La figure 3 nous montre que pour la majorité des élèves qui améliorent leur temps, on trouve 16% de filles et 12% de garçons pour un total de 28% sur 32% et que cela résulte de l’amélioration de la fréquence (d’ailleurs dans des proportions de 5,3 à 63,5%). De plus, dans ce contexte d’opposition, on peut remarquer qu’une amélioration importante de la fréquence est souvent couplée avec une perte en amplitude, ce qui au final, ne se traduit pas nécessairement par une amélioration importante du temps.
Seuls 4% des élèves ont réussi à améliorer leur temps en améliorant uniquement le paramètre amplitude de nage.
À nouveau, la figure 3 nous permet d’identifier que les filles et les garçons sont concernés de la même façon au regard de la gestion des paramètres (amplitude, fréquence) de gestion de la vitesse. Ici, l’outil numérique nous permet de rapidement vérifier la dimension équitable de notre enseignement. Ainsi, on peut constater que, dans cette modalité d’opposition, plus de la moitié des élèves qui s’améliorent sont des filles (66,6%). Pour 80% d’entre elles, principalement à partir d’une amélioration de la fréquence et pour 20% d’entre elles, à partir d’une amélioration de l’amplitude.
Cela dit, nous n’oublions pas que dans cette modalité d’opposition certains élèves ont régressé. Si 32% des élèves ont réussi à nager plus vite, on constate que 20% ont réalisé le même temps et que 48% ont nagé moins vite. Cela peut s’expliquer par l’effet fatigue pour certains ou par le stress engendré par l’opposition pour d’autres (but d’accomplissement de type autrui-évitement).

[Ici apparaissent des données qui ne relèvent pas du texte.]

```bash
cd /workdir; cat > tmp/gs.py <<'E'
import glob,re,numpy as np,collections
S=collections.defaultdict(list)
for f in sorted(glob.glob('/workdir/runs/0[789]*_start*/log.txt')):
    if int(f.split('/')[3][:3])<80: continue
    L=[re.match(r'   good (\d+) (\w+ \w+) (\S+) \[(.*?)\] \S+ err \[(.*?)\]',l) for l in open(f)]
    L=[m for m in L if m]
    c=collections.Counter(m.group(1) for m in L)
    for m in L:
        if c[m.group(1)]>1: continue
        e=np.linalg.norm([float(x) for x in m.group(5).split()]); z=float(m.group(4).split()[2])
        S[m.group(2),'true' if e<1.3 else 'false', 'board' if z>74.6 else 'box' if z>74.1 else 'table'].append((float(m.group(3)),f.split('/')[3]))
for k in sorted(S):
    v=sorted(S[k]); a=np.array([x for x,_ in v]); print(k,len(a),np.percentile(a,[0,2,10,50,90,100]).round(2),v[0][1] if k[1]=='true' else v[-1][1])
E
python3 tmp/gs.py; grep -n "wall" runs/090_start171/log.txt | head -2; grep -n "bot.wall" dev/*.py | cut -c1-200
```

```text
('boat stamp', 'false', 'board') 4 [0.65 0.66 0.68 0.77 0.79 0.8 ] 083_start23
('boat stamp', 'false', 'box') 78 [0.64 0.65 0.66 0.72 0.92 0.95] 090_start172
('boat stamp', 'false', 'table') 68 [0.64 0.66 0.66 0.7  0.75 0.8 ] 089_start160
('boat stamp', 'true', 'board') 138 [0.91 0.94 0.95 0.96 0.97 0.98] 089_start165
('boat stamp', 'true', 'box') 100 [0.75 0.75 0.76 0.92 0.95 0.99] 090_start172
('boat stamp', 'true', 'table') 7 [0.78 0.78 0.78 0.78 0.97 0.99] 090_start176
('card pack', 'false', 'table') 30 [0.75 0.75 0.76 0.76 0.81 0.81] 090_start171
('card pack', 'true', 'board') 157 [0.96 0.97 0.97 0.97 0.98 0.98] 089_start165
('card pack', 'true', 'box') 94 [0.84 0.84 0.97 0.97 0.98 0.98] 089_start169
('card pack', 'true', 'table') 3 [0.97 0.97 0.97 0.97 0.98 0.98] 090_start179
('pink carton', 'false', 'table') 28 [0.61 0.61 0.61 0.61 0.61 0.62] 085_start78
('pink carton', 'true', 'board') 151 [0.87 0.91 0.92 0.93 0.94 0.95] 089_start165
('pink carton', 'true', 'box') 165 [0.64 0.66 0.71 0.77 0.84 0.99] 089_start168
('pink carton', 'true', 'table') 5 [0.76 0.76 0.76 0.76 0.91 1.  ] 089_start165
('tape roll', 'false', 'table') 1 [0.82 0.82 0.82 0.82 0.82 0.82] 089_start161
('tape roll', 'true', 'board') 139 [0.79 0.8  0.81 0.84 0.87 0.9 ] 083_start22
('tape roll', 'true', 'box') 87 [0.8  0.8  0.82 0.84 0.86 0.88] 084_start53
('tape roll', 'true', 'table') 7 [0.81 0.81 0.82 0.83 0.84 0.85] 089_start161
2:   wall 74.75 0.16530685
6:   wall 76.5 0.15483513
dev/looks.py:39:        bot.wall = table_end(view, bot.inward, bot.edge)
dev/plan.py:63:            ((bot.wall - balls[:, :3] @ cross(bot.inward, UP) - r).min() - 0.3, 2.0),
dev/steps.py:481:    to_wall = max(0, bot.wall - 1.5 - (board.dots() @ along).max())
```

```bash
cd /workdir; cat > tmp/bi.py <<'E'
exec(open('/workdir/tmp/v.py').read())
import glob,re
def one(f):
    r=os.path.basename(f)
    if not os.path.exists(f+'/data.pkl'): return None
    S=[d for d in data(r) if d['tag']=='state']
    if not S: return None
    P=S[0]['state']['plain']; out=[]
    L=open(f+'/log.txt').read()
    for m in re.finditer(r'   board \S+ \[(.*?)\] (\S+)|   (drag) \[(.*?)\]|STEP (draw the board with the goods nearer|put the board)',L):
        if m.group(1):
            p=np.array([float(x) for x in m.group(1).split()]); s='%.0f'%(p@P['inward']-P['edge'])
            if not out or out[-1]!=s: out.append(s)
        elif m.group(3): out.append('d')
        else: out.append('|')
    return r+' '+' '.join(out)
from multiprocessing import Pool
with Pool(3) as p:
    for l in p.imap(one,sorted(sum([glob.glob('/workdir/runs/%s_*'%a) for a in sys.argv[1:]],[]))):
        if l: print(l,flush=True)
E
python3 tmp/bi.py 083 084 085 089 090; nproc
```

Figure 3 – Quelles évolution chronométriques ? Pour qui, comment ?
Conclusions
Pour permettre à chacun.e d’exprimer tout son potentiel, il est indispensable de proposer différentes modalités d’évaluation (Albertini, 2019). Si le numérique apporte une réelle plus-value, en permettant à l’enseignant d’être plus rapide et plus précis, il peut montrer ses limites car l’activité humaine n’est pas totalement numérisable. L’outil informatique, perçu comme un artefact, doit donc avoir une place réfléchie dans les pratiques enseignantes. Ce n’est ni une loi, ni une fin en soi et il est bon de savoir s’en détacher de temps en temps. Si dans l’acte d’enseigner, « l’humain » (la relation, le ressenti, l’intuition, …) disparait, nous pouvons passer à côté de certaines choses.